Augusta stopped pulling and switched on the light. "No, that could just cause more trouble. Tate might attack Dickson, and he'd be the one in jail when you get back."
"Augusta, isn't it dangerous for me to go? What if we also attract the lightning? I mean, I've been struck twice; what are the odds
of that?"
"Of course we attract the lightning, but you can't stay in this time any more than I can."
Lalita suddenly realized what Augusta meant by when she "got back." "But I want to stay with Tate and Nellie, right here, right now."
Augusta grabbed the dress that Lalita had arrived in from the closet and held it out to her. "This is the wrong time for you and Tate. You said yourself that you can hardly recognize him, and he will not be ready for you either. He needs that year of pain to welcome you into his heart just the way you are. If you are pushed together now, when the time isn't right, it could ruin it for all time."
Lalita felt panic crawling up her throat as she reached for the dress. "But what if I don't… What if I go too far and miss him altogether?"

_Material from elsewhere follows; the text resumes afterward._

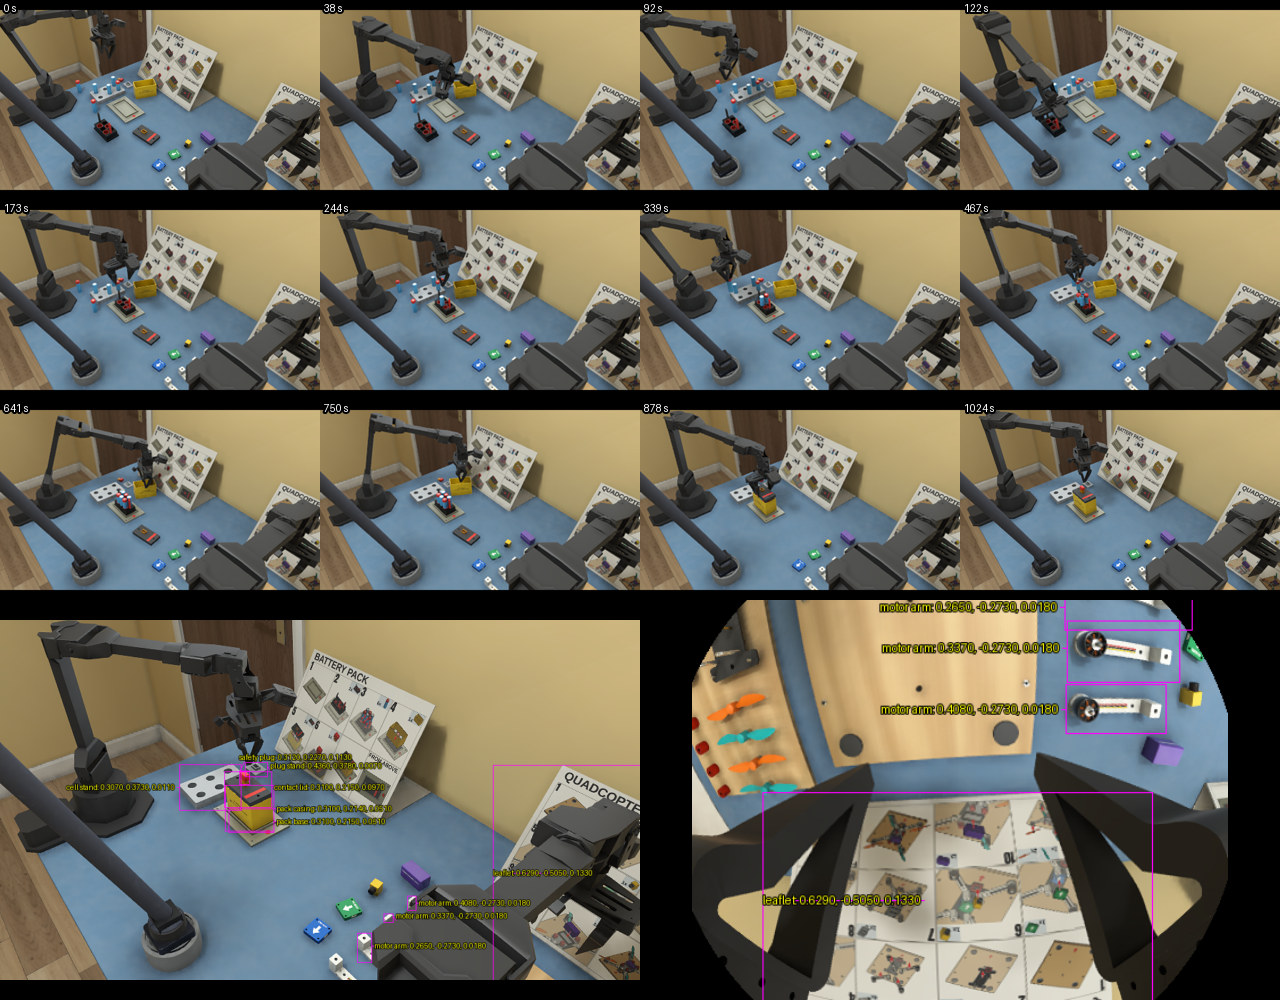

Augusta put her hands on her hips. "You were willing for me to try it. Did you really believe in what you said, or were you hoping to just get rid of me?"
Lalita squared her jaw, tossed the dress to a chair and pulled her nightgown over her head. "If I had wanted to just get rid of you, all I had to do was sit back and watch."
Augusta smiled as the first sounds of rain splattered on the roof.
***
Tate was dozing in the rocking chair by Mrs. Dickson's bed when he heard the door creak open. Max and William tiptoed in. Tate leaned forward, his hands clasped between his knees. "Couldn't sleep?"
Max shook his head, and even in the dim light, Tate could see he was fighting tears. William put a hand on Max's shoulder but looked to Tate. "Pa's still working. I know he's just trying not to think about Ma, but it isn't right him not being here."
Tate pushed up out of the chair. "Everyone has their own way of dealing with these sorts of things."
"Pa's way is blaming everybody else," Max blurted, pulling up a small chair on the other side of the bed. "He knew Ma was sick, but he just kept her working."
William squatted down and took his mother's hand. "She still feels warm, but maybe not as hot as this afternoon."